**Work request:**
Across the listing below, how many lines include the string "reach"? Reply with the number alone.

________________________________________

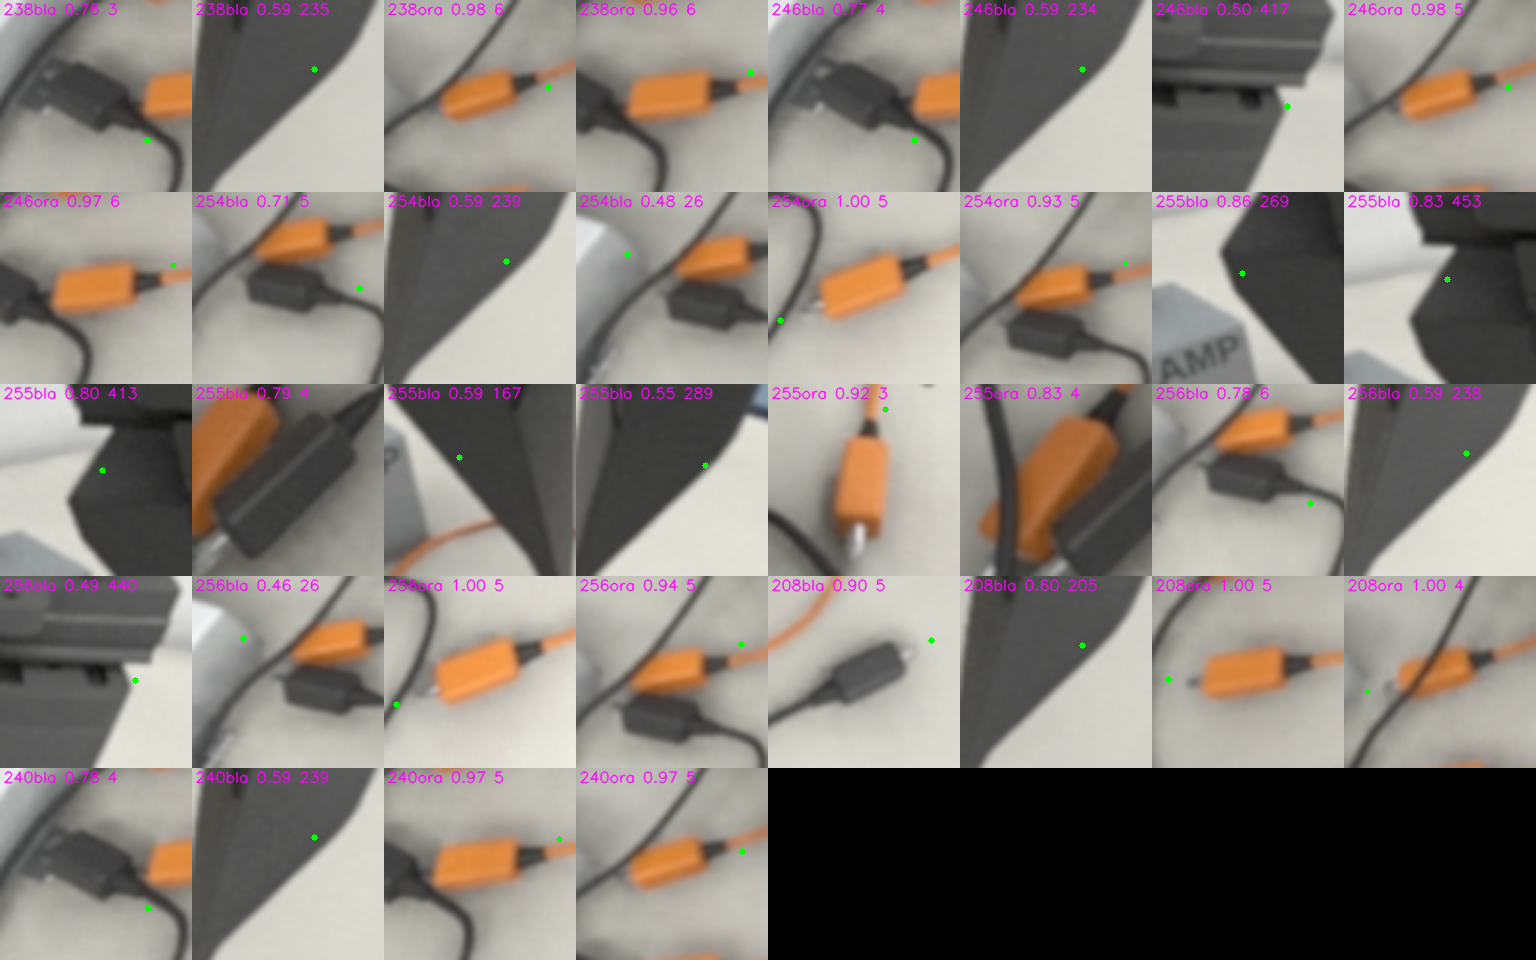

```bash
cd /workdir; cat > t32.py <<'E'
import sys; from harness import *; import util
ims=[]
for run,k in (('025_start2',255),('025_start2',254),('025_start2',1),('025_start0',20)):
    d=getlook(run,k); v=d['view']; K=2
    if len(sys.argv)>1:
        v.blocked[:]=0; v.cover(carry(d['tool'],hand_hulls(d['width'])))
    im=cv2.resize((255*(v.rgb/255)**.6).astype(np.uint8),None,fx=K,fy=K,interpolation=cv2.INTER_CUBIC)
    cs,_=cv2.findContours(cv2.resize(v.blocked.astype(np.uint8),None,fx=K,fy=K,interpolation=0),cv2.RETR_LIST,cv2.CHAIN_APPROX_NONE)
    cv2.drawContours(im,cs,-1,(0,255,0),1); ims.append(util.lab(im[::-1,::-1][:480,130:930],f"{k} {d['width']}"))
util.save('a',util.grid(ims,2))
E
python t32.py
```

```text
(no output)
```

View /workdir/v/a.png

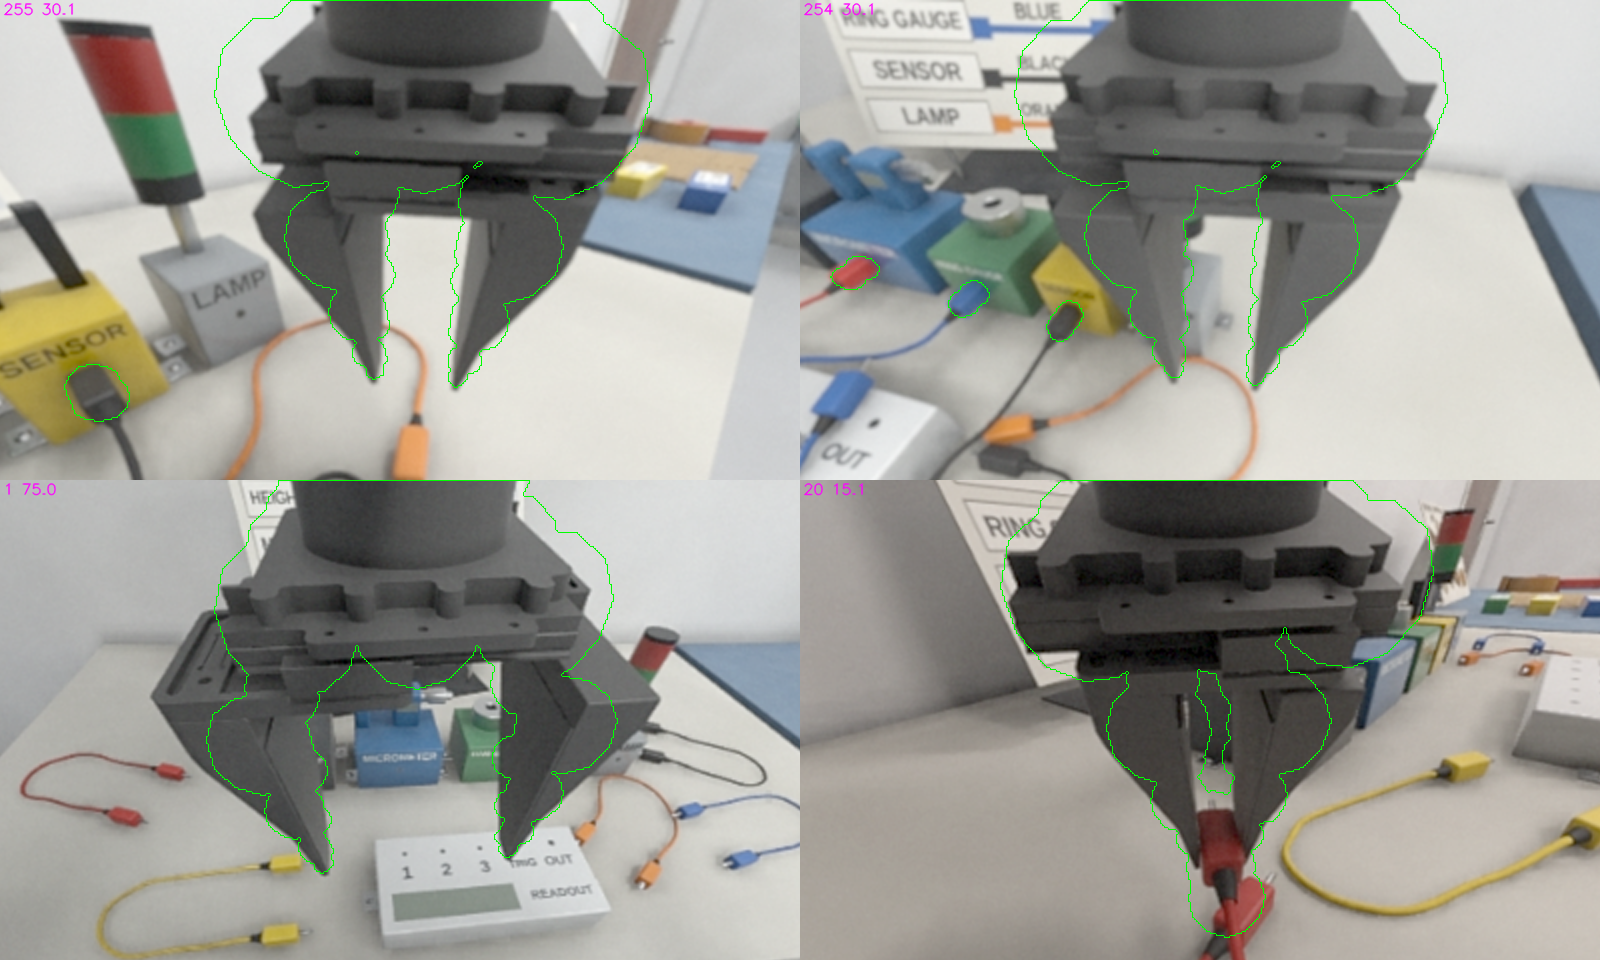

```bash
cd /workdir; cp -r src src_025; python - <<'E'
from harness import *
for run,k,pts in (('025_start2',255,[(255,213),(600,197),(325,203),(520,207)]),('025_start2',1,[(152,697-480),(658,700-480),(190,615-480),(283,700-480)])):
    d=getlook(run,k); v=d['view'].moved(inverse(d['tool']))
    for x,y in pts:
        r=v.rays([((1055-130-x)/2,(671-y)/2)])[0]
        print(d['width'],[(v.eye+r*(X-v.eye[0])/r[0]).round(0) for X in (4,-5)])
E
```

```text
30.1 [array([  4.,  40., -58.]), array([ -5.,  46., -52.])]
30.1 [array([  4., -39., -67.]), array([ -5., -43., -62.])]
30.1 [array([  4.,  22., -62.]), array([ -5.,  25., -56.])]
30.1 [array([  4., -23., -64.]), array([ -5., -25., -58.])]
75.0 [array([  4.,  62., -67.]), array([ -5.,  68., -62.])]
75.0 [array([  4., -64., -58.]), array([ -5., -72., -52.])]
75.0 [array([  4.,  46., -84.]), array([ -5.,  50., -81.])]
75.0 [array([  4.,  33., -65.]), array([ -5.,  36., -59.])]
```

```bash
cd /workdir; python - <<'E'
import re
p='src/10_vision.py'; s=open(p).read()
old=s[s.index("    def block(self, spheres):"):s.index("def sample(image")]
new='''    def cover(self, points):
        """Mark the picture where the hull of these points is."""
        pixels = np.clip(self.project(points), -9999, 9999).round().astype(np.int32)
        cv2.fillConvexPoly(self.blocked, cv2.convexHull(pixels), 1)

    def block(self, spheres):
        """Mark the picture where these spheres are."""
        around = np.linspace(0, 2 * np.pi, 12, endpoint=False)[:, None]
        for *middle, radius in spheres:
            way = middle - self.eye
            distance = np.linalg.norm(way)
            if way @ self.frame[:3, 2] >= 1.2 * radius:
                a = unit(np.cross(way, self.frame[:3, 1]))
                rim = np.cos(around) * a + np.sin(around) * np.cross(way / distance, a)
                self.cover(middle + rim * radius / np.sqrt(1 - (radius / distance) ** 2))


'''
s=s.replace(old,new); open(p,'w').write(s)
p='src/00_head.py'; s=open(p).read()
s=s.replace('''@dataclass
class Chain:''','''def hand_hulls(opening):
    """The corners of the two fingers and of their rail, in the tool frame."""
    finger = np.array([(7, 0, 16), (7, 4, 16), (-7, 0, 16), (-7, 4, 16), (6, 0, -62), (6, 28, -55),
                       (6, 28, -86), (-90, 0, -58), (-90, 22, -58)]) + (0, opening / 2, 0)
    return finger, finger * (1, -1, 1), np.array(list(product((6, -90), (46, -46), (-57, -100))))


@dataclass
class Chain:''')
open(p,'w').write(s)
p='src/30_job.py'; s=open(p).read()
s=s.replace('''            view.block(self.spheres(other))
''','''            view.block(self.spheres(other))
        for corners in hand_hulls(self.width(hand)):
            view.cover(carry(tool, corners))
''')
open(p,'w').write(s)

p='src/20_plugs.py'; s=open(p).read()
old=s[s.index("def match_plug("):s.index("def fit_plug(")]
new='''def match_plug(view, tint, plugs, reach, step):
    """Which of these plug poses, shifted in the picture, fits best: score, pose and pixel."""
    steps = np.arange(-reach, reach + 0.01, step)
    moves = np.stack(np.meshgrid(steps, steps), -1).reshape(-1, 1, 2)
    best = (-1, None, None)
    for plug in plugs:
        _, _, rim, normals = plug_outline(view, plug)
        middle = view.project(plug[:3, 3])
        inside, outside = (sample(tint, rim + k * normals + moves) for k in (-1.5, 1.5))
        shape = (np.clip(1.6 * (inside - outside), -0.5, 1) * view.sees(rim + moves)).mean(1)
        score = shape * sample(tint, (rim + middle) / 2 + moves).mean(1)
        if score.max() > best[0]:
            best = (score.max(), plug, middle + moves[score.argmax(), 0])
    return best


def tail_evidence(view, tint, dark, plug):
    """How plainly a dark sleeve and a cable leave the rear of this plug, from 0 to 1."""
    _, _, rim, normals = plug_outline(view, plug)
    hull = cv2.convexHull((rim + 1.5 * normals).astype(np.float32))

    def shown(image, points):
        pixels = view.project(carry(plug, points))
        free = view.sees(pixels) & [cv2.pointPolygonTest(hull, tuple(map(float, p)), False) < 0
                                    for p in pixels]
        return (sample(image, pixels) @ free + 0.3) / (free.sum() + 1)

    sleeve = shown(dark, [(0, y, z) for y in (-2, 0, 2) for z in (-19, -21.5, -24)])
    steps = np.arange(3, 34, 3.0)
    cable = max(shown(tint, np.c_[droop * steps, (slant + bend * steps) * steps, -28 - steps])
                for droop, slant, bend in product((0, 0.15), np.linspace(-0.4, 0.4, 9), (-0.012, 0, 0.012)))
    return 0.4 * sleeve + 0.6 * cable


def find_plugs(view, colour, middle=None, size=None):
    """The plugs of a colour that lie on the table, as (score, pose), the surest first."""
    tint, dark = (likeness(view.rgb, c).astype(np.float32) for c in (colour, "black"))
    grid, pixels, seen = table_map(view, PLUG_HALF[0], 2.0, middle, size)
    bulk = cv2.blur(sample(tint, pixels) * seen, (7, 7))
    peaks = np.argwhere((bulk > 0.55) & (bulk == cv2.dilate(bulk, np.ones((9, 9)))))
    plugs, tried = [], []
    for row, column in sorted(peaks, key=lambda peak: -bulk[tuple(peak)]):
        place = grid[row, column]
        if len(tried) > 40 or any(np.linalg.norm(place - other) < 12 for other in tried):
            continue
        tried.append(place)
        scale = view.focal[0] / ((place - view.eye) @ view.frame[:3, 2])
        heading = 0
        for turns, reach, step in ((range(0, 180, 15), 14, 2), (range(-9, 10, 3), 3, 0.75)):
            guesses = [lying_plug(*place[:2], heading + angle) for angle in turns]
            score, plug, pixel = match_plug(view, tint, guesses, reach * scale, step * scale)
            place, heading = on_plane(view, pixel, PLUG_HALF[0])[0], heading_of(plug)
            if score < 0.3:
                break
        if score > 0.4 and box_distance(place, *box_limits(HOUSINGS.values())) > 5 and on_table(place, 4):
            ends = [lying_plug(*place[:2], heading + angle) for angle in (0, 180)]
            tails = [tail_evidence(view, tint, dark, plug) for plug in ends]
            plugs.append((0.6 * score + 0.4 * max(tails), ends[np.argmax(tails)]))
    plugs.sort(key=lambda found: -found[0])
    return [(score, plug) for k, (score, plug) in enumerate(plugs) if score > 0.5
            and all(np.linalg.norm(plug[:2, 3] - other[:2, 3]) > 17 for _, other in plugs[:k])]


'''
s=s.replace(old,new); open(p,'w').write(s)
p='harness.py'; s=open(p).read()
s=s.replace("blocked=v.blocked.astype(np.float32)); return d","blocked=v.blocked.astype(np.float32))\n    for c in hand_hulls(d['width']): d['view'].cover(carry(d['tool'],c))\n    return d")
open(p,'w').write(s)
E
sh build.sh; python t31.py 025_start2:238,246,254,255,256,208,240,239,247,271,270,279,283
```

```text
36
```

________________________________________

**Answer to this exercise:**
4